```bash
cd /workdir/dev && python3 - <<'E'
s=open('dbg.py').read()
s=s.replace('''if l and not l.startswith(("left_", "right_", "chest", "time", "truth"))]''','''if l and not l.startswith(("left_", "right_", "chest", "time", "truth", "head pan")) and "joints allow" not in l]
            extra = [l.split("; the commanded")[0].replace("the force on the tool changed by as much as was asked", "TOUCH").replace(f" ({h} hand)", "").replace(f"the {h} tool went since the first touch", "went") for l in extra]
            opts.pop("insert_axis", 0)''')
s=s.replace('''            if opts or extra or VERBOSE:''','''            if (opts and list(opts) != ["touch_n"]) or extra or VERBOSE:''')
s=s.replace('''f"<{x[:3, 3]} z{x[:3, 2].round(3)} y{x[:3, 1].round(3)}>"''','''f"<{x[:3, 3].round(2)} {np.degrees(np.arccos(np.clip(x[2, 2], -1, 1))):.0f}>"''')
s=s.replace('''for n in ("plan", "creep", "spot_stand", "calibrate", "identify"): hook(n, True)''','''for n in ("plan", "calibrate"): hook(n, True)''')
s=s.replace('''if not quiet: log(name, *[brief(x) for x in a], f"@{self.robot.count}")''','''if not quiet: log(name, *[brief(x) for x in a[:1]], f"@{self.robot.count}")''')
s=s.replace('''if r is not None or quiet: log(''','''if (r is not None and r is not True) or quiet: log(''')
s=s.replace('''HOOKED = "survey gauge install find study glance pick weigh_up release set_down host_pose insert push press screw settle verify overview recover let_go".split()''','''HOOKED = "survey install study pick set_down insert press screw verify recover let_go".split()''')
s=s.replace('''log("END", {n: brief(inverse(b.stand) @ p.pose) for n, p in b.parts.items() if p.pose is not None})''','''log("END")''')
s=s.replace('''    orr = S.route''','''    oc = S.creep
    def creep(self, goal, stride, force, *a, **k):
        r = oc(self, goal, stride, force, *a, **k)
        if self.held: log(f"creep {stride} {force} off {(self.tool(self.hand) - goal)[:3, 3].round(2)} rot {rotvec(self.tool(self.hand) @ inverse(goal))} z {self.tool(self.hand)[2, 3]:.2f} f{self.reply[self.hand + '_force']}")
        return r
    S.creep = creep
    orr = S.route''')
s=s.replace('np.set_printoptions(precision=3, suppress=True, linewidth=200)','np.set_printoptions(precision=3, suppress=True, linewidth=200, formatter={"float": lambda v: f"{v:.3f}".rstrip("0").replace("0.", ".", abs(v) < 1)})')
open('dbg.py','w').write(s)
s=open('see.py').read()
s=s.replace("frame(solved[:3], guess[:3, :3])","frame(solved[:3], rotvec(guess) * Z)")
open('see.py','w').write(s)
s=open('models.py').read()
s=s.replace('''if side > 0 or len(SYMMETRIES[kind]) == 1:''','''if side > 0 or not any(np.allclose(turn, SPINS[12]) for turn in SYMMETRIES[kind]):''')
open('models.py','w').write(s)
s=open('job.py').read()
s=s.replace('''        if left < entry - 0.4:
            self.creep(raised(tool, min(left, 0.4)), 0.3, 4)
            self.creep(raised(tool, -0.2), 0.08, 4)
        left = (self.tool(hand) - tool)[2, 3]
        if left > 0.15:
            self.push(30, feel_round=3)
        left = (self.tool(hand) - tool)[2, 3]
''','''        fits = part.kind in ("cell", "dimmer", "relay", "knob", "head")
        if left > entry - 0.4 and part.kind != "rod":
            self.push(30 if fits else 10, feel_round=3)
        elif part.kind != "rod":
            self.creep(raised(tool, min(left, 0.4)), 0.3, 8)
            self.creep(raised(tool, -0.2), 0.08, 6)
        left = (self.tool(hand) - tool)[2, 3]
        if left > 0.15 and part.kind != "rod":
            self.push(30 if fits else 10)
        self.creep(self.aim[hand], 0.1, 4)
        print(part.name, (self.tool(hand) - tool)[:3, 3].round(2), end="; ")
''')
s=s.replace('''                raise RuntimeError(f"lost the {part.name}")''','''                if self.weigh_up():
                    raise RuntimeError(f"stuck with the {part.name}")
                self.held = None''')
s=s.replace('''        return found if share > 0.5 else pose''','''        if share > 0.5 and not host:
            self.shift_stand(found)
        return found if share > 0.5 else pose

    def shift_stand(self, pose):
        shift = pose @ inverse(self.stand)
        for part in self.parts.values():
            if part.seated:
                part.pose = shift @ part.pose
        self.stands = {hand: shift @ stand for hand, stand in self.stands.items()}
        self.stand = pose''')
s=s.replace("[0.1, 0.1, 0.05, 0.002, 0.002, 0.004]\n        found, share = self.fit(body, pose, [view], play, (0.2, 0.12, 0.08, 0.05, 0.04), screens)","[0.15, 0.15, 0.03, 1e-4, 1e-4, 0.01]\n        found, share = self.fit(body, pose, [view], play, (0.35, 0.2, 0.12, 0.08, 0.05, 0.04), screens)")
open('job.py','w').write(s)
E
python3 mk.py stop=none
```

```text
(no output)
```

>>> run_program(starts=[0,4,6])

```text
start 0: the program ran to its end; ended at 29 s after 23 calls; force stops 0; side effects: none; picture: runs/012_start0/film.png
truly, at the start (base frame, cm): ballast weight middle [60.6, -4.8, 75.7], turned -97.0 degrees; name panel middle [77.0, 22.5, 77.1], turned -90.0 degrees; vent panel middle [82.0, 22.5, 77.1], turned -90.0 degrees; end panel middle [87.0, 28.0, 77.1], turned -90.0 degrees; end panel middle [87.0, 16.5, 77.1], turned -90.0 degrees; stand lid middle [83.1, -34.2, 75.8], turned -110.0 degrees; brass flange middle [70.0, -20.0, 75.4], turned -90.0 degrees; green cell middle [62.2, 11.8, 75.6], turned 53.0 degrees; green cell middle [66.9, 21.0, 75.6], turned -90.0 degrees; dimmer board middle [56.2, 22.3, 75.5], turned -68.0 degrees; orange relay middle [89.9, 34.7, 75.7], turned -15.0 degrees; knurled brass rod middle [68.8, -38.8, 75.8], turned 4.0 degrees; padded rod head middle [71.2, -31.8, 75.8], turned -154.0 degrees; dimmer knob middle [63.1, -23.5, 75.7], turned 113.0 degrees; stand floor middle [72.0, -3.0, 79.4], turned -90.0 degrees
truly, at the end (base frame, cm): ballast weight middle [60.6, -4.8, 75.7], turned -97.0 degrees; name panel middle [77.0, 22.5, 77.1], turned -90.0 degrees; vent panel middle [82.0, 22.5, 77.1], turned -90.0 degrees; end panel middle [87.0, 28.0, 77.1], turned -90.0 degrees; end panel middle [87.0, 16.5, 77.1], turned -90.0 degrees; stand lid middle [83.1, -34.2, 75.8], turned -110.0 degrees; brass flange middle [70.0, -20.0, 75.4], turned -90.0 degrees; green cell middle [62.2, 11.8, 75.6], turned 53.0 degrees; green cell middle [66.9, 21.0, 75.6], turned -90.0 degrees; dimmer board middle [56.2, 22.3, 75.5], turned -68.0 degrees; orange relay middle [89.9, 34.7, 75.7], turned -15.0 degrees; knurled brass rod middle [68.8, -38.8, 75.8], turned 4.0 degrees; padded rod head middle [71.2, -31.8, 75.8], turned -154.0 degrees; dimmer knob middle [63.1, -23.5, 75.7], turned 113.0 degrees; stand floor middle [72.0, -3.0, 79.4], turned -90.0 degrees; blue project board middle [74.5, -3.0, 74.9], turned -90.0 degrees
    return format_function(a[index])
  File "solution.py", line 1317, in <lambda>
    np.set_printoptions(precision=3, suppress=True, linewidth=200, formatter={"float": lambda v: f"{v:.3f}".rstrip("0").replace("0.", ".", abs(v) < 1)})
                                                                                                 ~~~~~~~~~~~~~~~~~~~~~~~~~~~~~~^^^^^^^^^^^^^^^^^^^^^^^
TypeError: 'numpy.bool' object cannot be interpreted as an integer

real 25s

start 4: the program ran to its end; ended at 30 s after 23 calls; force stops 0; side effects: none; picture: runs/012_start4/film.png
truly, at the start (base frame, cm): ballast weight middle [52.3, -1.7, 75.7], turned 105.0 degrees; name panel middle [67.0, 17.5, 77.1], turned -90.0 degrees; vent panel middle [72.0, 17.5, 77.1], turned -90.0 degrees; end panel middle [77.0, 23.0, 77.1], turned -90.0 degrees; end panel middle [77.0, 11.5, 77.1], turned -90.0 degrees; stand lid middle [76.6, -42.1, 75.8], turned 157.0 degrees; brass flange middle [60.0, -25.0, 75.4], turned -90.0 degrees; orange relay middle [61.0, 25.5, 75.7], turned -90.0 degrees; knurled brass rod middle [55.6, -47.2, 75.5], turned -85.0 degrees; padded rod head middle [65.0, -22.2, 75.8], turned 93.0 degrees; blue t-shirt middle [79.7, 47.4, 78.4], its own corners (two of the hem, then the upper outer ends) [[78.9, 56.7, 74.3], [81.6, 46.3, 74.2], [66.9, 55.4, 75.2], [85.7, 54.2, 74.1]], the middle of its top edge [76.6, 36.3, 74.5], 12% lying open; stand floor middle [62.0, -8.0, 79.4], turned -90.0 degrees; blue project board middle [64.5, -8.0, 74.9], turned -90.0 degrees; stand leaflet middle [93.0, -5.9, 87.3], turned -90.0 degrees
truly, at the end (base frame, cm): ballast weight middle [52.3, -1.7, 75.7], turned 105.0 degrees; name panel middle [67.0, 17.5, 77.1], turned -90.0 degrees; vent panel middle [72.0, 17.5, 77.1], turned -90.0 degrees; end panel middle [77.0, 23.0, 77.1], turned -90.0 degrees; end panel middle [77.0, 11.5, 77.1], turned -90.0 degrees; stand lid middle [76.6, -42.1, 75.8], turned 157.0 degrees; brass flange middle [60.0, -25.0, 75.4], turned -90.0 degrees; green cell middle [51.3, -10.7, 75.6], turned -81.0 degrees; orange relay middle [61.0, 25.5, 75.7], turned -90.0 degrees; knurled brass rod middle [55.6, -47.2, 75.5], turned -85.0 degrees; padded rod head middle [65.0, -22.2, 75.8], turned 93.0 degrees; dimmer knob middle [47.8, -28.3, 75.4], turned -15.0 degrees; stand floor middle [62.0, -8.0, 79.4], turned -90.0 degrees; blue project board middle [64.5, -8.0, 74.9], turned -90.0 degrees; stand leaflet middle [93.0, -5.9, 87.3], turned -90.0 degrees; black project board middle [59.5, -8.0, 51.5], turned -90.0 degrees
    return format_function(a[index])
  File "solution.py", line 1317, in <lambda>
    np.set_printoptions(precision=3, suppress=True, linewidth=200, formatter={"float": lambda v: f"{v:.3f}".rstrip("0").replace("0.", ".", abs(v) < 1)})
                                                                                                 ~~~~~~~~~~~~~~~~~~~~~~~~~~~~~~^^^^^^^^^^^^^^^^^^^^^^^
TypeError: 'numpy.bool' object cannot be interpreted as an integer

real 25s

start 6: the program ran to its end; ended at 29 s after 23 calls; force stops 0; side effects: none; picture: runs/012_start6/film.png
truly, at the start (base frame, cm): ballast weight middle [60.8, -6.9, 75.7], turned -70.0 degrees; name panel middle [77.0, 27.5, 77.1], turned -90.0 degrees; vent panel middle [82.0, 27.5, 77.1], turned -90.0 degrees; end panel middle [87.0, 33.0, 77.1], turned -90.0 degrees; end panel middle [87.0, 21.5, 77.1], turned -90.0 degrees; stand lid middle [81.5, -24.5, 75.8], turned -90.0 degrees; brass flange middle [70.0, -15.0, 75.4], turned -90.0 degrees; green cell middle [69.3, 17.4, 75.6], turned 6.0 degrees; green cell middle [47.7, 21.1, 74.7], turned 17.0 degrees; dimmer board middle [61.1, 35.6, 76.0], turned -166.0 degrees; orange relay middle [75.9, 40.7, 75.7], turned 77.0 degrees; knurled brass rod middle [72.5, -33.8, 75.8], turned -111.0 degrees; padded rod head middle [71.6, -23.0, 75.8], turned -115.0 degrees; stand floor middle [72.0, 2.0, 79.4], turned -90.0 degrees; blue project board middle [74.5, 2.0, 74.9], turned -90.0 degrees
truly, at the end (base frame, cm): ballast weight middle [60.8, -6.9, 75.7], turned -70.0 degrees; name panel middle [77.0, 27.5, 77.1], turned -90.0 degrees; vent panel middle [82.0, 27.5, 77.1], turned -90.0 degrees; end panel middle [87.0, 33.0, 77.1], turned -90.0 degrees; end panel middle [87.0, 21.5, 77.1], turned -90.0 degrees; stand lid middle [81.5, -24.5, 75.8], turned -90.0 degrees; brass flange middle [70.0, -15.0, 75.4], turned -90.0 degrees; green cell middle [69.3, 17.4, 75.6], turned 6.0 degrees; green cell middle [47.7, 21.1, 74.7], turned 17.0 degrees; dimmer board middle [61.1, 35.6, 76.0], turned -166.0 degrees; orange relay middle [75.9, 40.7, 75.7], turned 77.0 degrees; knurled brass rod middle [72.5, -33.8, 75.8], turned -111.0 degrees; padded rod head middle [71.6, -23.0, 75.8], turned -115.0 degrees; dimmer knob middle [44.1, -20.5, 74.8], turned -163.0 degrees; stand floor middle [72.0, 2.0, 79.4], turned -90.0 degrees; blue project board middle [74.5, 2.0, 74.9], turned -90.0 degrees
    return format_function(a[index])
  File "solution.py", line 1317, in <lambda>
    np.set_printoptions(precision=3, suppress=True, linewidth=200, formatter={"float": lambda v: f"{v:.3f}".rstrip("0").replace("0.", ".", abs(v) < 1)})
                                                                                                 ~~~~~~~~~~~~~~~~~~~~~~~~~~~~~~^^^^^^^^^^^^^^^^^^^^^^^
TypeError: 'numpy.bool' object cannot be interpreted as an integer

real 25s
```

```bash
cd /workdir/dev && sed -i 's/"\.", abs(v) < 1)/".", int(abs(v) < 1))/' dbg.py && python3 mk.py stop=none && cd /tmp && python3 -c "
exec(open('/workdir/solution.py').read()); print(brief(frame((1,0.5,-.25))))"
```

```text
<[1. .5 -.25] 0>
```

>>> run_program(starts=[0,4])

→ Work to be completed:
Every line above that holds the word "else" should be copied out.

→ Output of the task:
            self.push(30 if fits else 10, feel_round=3)
            self.push(30 if fits else 10)
s=s.replace('''        return found if share > 0.5 else pose''','''        if share > 0.5 and not host:
        return found if share > 0.5 else pose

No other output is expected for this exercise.